Over the last several days I lost the ability to boot from three hard drives. When one went down I plugged in another only to have it follow suit.
The following is the screen I get when I power on the PC.
http://i290.photobucket.com/albums/ll257/Statenislander/Computer/DriveProblem_zps181ee5ed.jpg
Obviously there is an issue with the motherboard because one can only give coincidence so much credit.
Each time it's happened was on "power up" after a previously successful "power off". So it wasn't as if the PC crashed beforehand or exhibited any unusual behavior to signify that the next boot up attempt would fail.
Can anyone tell me what the possible problems is and a solution so this system doesn't do the same to the fourth drive I just plugged in?
Thanks.
Darren Harris
Staten Island, New York.
Well, don't run any more drives on that system,
until you figure it out
*******
I would take the dead drive, to a computer known not to be
killing drives, and test it there.
To protect that computer against damage, I might insert
a PCI IDE card in it, install a driver for the PCI IDE
card, then connect the suspect drive to the PCI IDE card.
If the PCI IDE card is ruined, the motherboard is protected
and only the PCI IDE card needs to be changed out.
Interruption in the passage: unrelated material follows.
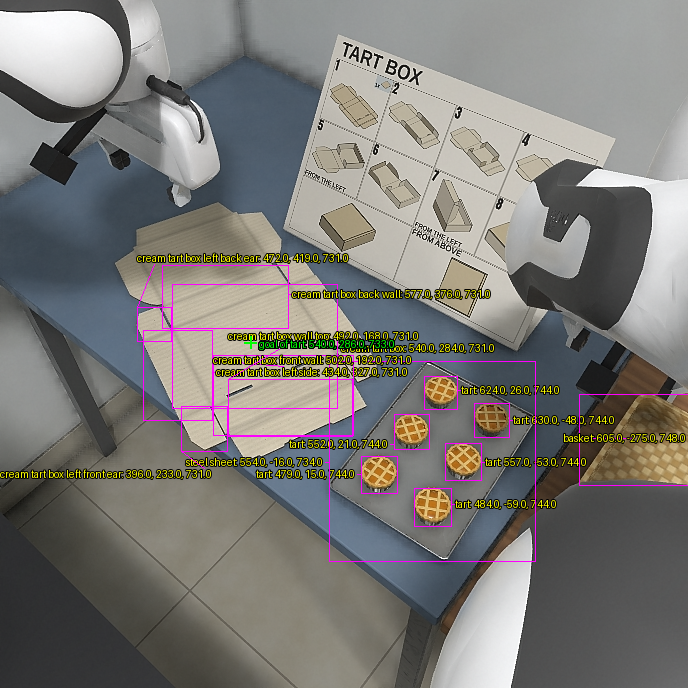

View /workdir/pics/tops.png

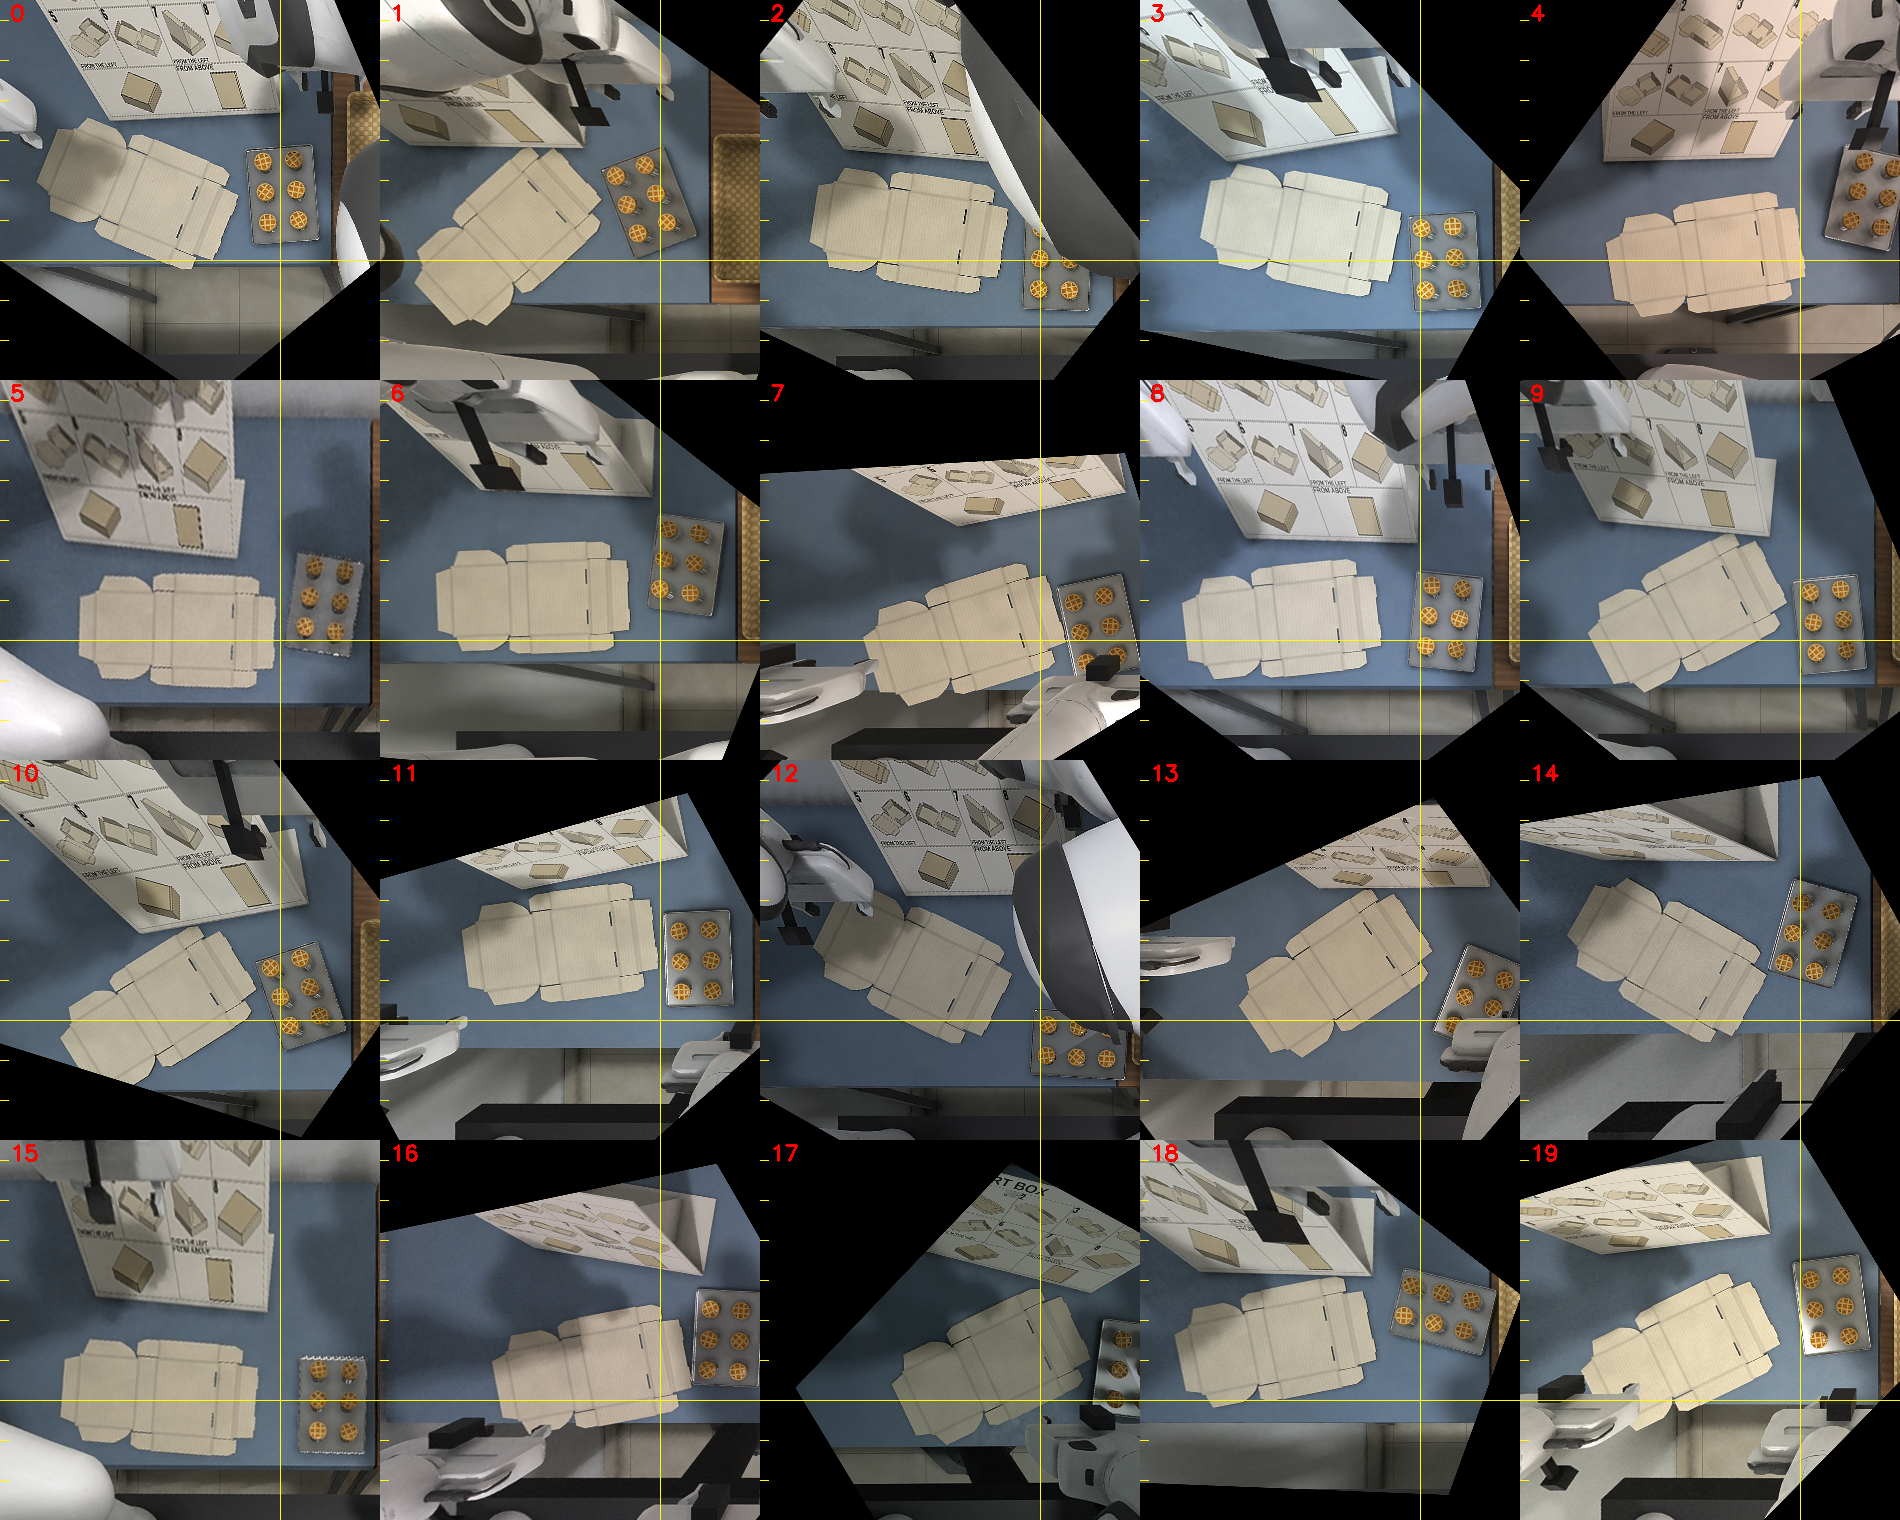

So that's
a relatively conservative approach, to protecting the
known-good computer. I have several Promise TX2 cards for that.
Once the test computer is booted, you can use TestDisk to
examine the suspect drive as a data drive, and look for data on it.
Maybe it's just the MBR got deleted, and the partitions
are still present.
First, on the known-good test computer, you check at BIOS
level, whether the dead drive can be detected. Enter the BIOS,
look in the disk interface section, and see if the model
number of the drive is listed. That's a basic I/O test,
proving the drive is running internally, and it is able to
send an identity string on demand.
If there is no sign of the drive at all, either an I/O interface
went overvoltage, or +5V/+12V went overvoltage. Something
a bit more physical, low level, and catastrophic.
If the drive is detected, but no sane data can be detected.
perhaps the bad computer has malware which is deleting the MBR
or the partitions.
(I've used this one. It's not a beginner level tool, as the
interface requires interpretation. *Do not* immediately
say yes, to any attempts to write the disk. Press
control-C if you need to exit at any time. This tool can list
files in a partition, for a limited set of file systems.)
http://www.cgsecurity.org/wiki/TestDisk_Step_By_Step
Partition Find and Mount: Download
(I haven't used this one, just bookmarked it.
I don't know anything about it.)
http://findandmount.com/download/
Those are examples of tools you can try, on your
known-good computer.
*******
If all you owned, was the bad computer, you could:
1) Install a new IDE PCI card. Connect unbroken drive to that.
This covers an I/O voltage problem. It would not
solve potential driver problems though. Or an out-of-spec
ATX supply.
2) Check ATX power supply voltages with a multimeter.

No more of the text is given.